The abstract does not name a direct alternative dynamic assay. It complements static spatial mapping by single-molecule fluorescence and mechanistic modeling by Monte Carlo simulation.

Shared frame: source-stated alternative in extracted literature

Strengths here: captures time-resolved nucleoid responses on 0-3 min and 20-30 min timescales; supports mechanistic interpretation of perturbation responses.

Relative tradeoffs: depends on pharmacological perturbations rather than direct manipulation of the proposed mechanism; the abstract does not specify imaging modality details beyond time-resolved images.

Source:

The abstract does not name a direct alternative dynamic assay. It complements static spatial mapping by single-molecule fluorescence and mechanistic modeling by Monte Carlo simulation.

Compared with single-molecule FRET

The abstract does not name a direct alternative dynamic assay. It complements static spatial mapping by single-molecule fluorescence and mechanistic modeling by Monte Carlo simulation.

Shared frame: source-stated alternative in extracted literature

Strengths here: captures time-resolved nucleoid responses on 0-3 min and 20-30 min timescales; supports mechanistic interpretation of perturbation responses.

Relative tradeoffs: depends on pharmacological perturbations rather than direct manipulation of the proposed mechanism; the abstract does not specify imaging modality details beyond time-resolved images.

Source:

The abstract does not name a direct alternative dynamic assay.

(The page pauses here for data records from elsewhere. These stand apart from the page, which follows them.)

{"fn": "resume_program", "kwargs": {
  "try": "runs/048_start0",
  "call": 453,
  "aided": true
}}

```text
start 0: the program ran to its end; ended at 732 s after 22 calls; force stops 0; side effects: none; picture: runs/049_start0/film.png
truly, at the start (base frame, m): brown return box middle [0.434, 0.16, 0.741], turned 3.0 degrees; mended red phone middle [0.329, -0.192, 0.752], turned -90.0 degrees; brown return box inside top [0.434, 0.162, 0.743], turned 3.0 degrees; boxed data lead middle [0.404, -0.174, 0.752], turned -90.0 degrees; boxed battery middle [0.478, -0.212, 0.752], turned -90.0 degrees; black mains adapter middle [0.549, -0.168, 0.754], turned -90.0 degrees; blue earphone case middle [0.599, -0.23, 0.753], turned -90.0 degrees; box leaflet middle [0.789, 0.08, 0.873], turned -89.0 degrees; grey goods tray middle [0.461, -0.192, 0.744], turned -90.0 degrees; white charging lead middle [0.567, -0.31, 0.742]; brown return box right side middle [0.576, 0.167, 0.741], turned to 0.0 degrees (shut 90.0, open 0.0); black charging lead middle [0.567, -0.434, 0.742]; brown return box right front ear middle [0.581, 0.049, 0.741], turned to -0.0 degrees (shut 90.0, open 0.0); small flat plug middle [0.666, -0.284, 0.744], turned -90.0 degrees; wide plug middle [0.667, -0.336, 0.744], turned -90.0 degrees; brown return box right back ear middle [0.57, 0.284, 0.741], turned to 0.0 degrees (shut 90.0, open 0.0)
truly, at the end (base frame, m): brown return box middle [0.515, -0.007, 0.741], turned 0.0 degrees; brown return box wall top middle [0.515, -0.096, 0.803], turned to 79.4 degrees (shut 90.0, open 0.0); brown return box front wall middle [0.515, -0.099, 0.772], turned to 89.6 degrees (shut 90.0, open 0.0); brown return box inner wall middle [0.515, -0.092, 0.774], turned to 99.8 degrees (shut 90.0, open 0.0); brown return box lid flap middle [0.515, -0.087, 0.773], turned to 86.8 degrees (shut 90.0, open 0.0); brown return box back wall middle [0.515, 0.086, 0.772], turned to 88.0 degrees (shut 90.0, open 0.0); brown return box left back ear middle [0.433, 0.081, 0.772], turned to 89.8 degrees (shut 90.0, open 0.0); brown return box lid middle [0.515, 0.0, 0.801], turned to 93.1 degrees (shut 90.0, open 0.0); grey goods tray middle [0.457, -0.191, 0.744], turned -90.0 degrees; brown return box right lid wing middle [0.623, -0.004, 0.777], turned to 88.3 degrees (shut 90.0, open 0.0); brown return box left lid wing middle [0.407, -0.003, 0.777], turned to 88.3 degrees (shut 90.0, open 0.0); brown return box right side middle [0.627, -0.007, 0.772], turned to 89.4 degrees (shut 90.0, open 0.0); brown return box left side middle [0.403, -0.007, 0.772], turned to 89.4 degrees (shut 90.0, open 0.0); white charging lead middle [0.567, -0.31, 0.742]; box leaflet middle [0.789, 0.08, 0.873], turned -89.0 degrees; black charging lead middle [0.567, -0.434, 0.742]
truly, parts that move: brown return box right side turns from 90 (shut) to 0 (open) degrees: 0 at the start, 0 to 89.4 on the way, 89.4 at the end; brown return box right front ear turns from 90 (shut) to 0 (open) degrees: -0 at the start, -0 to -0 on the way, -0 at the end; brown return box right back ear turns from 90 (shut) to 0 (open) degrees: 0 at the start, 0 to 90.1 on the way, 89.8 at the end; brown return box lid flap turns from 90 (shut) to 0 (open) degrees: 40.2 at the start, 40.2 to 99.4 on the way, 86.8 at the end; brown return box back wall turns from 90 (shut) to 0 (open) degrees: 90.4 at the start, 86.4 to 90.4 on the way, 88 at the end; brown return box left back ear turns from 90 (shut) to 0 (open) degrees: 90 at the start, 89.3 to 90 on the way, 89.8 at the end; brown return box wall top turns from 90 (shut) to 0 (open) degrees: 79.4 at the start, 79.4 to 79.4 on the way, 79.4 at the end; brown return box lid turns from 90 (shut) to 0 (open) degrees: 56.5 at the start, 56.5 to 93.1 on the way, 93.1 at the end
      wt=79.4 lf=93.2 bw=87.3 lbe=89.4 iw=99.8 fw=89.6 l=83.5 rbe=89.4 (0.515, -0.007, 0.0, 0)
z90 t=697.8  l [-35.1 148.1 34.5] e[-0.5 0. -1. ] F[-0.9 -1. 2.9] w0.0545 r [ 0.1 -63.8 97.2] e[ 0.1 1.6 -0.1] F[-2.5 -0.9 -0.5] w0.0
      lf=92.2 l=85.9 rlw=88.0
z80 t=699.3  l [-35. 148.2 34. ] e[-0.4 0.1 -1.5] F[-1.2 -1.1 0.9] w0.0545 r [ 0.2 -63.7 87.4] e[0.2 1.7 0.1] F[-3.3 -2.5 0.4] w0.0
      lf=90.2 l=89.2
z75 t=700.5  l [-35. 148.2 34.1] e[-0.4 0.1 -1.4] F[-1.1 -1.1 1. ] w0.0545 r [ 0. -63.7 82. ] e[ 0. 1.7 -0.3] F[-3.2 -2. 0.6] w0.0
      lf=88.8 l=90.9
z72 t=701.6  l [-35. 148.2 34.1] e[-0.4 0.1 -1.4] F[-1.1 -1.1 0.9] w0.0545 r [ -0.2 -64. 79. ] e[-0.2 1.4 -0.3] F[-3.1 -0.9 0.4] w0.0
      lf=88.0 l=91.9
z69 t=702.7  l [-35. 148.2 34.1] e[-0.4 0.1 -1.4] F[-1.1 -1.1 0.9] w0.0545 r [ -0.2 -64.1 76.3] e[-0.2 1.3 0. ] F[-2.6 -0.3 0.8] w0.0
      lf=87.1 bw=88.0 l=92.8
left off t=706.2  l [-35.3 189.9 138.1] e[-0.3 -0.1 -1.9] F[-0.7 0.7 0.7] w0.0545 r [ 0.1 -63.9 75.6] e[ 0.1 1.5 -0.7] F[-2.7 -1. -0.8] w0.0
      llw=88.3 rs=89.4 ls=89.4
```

It complements static spatial mapping by single-molecule fluorescence and mechanistic modeling by Monte Carlo simulation.

Compared with spatial atlases

The abstract does not name a direct alternative dynamic assay. It complements static spatial mapping by single-molecule fluorescence and mechanistic modeling by Monte Carlo simulation.

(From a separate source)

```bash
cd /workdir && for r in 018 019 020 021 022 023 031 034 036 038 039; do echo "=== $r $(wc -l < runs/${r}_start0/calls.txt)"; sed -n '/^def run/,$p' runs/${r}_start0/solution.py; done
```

Shared frame: source-stated alternative in extracted literature

Strengths here: captures time-resolved nucleoid responses on 0-3 min and 20-30 min timescales; supports mechanistic interpretation of perturbation responses.

Relative tradeoffs: depends on pharmacological perturbations rather than direct manipulation of the proposed mechanism; the abstract does not specify imaging modality details beyond time-resolved images.

Source:

The abstract does not name a direct alternative dynamic assay. It complements static spatial mapping by single-molecule fluorescence and mechanistic modeling by Monte Carlo simulation.

Ranked Citations

  1. 1.
    StructuralSource 1Frontiers in Microbiology2015Claim 1Claim 2Claim 3

    Seeded from load plan for claim cl4. Extracted from this source document.